Finance Ministry Puts  Measures To Protect Prudent Commercial Decision Of Bankers
The North Block of the Central Secretariat building, which houses the Ministries of Finance and Home Affairs, stands in New Delhi, India. (Photographer: Prashanth Vishwanathan/Bloomberg)

Finance Ministry Puts Measures To Protect Prudent Commercial Decision Of Bankers


With a view to protect prudent commercial decision of bankers, the government has taken a slew of decisions, including doing away with personal responsibilities of managing director and chief executive officers of state-owned banks for compliance in dealing with large value frauds committed by bank officials.

Powers have been delegated by Department of Financial Services to the Boards of public sector lenders to put in place a suitable mechanism for ensuring compliance of the various timelines laid down in Reserve Bank of India and Chief Vigilance Comissions circulars, an official statement said.

"Similarly, the instructions of DFS of 2015 regarding compulsory examination of fraud for all NPA accounts exceeding Rs 50 crores have been aligned with the CVC circular of January 15, 2020 whereby all such cases of suspicious fraud are to be initially referred to the Advisory Board for Banking and Financial Frauds (ABBFF) headed by former vigilance Commissioner TM Bhasin," it added.

Finance Minister Nirmala Sitharaman at several occasions assured bankers that adequate measures would be taken to protect honest commercial decisions taken by them and distinction would be made between genuine commercial failures and culpability.

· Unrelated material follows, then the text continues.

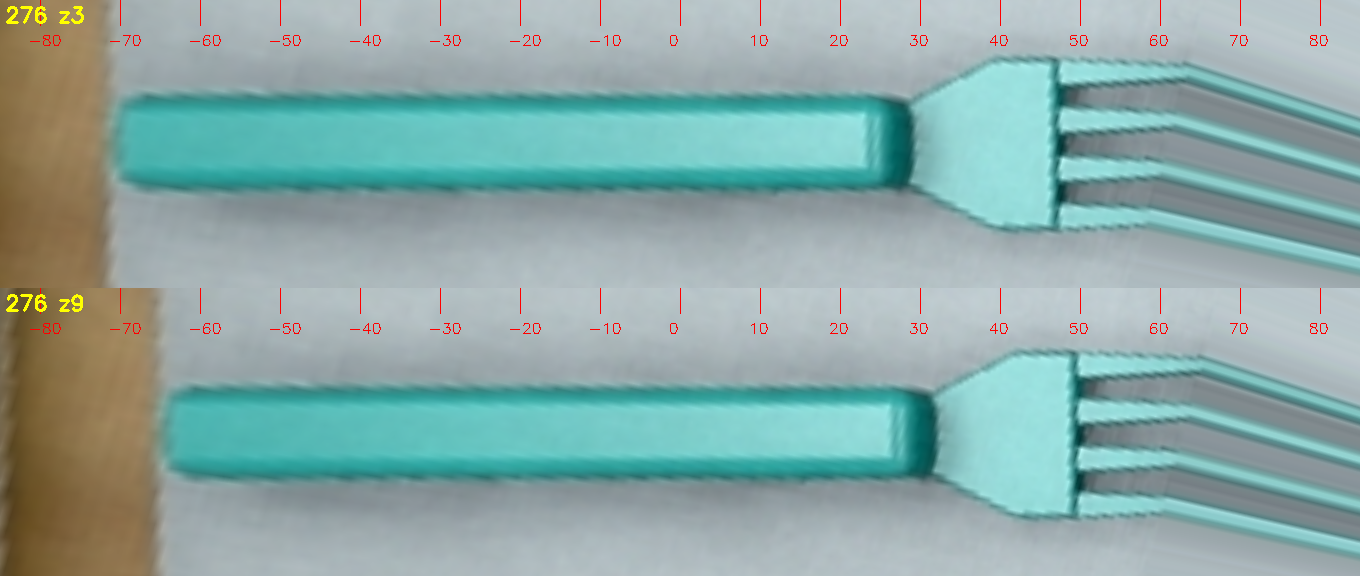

There are widespread apprehension that bankers could be hauled up for their bona fide commercial decision go wrong.

To assuage concerns, the finance minister had assured the bankers that a distinction would be made between genuine commercial failures and culpability last month in a meeting with heads of the public sector banks, which was also attended by the CBI Director.

She had also told bankers that the Central Bureau of Investigation will have discussions, and workshops with the bank officials from the level of vigilance officers, senior managers to general managers to explain and eliminate apprehension from their minds.

Considering the complexities involved in the commercial decisions of managers in public sector firms, the Central Vigilance Commission set up the Advisory Board for Banking and Financial Frauds for a mandatory first-level examination on suspected frauds in excess of Rs 50 crore, involving public servants equivalent in rank to GMs and above, before enquiry or investigations begin.

In order to boost staff morale and reduce scope for harassment, Sitharaman had also directed public sector bank heads to clear long pending vigilance cases against their officials for alleged malpractices.

The banks should form a panel headed by general manager and it should either take decision to pursue the case with timeline or close the file of long pending vigilance cases, she had instructed.

In line with the decision taken in the meeting, the finance ministry has separately directed banks on Jan. 27 to set up a committee of senior officers to monitor progress of pending disciplinary and internal vigilance cases as procedural delay, on one hand, adversely affects morale of the employees and on the other, breeds inefficiencies in the system.

Therefore, it said, every bank must set up a Committee of Senior Officers to review pending disciplinary and internal vigilance cases and frame timelines to reduce delays in deciding such cases.

Also read: Finance Ministry Declines To Share Swiss Bank Accounts Details Of Indians

As part of this endeavour of government, Section 17A was incorporated in Prevention of Corruption Act, requiring prior permission before initiating investigation against a public servant, it said. These measures taken will improve sentiment among bankers and help them take lending decisions to drive economy facing slowdown.